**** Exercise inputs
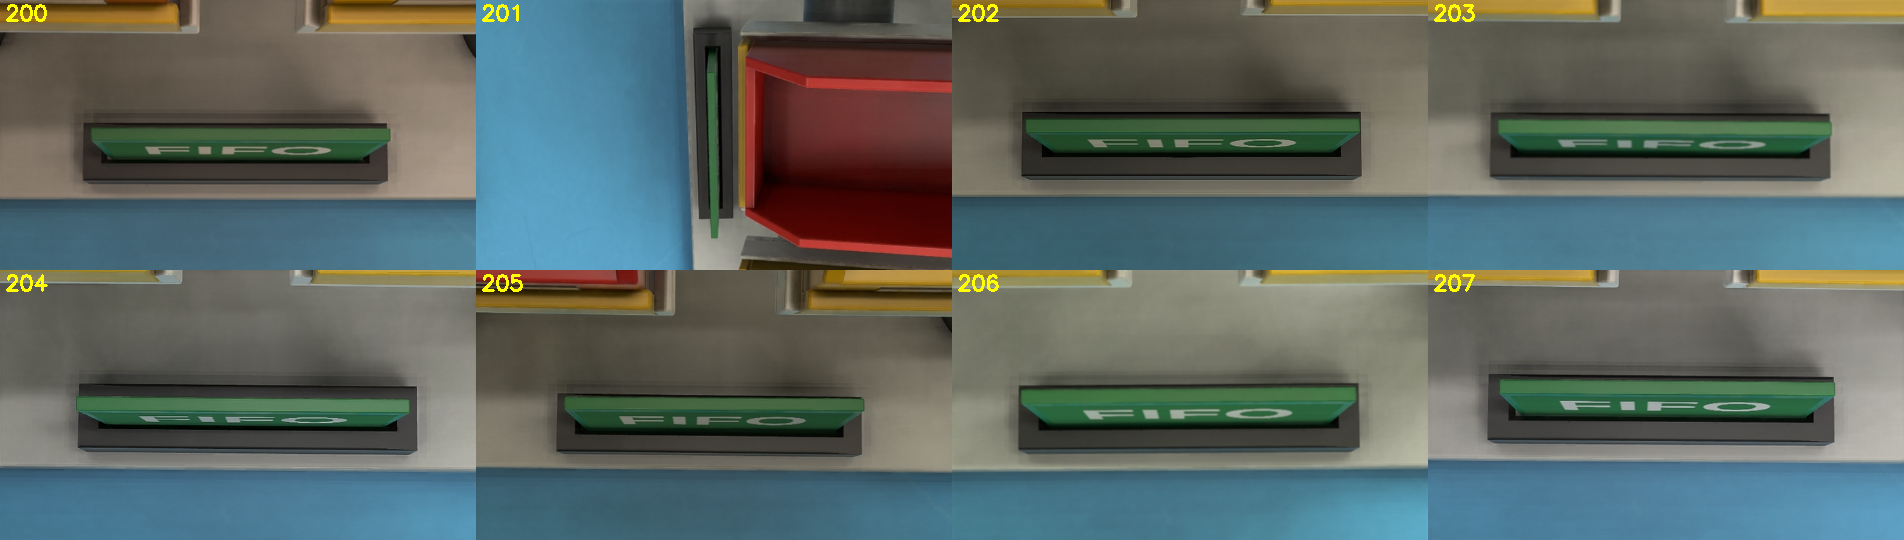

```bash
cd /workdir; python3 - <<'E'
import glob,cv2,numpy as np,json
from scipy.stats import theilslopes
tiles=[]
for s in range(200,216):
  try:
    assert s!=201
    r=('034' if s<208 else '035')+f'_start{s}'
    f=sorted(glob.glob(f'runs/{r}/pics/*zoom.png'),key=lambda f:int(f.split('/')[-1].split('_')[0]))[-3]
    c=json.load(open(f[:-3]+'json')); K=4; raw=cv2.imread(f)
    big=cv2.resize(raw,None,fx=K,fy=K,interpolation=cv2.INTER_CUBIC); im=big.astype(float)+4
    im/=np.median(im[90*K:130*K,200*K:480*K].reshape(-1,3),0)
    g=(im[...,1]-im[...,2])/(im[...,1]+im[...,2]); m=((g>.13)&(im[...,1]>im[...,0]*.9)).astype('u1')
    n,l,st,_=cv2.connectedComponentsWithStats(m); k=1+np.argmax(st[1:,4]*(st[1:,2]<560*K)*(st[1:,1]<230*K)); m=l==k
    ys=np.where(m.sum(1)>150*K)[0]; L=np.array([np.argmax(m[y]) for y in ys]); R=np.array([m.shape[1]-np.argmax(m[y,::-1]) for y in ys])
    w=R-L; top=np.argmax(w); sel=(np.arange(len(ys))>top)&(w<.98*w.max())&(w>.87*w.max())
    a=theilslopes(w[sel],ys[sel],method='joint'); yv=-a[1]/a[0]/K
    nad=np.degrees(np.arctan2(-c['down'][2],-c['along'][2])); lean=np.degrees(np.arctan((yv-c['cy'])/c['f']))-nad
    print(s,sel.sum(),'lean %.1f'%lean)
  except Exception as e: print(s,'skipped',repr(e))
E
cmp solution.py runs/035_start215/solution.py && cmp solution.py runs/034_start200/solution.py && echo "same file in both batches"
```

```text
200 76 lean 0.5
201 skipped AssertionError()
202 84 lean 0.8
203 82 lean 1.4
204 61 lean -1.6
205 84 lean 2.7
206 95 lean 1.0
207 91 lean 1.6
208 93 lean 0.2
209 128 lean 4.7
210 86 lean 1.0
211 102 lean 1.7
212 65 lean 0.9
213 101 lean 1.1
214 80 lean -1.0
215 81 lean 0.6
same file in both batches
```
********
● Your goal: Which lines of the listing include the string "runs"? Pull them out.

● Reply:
    f=sorted(glob.glob(f'runs/{r}/pics/*zoom.png'),key=lambda f:int(f.split('/')[-1].split('_')[0]))[-3]
cmp solution.py runs/035_start215/solution.py && cmp solution.py runs/034_start200/solution.py && echo "same file in both batches"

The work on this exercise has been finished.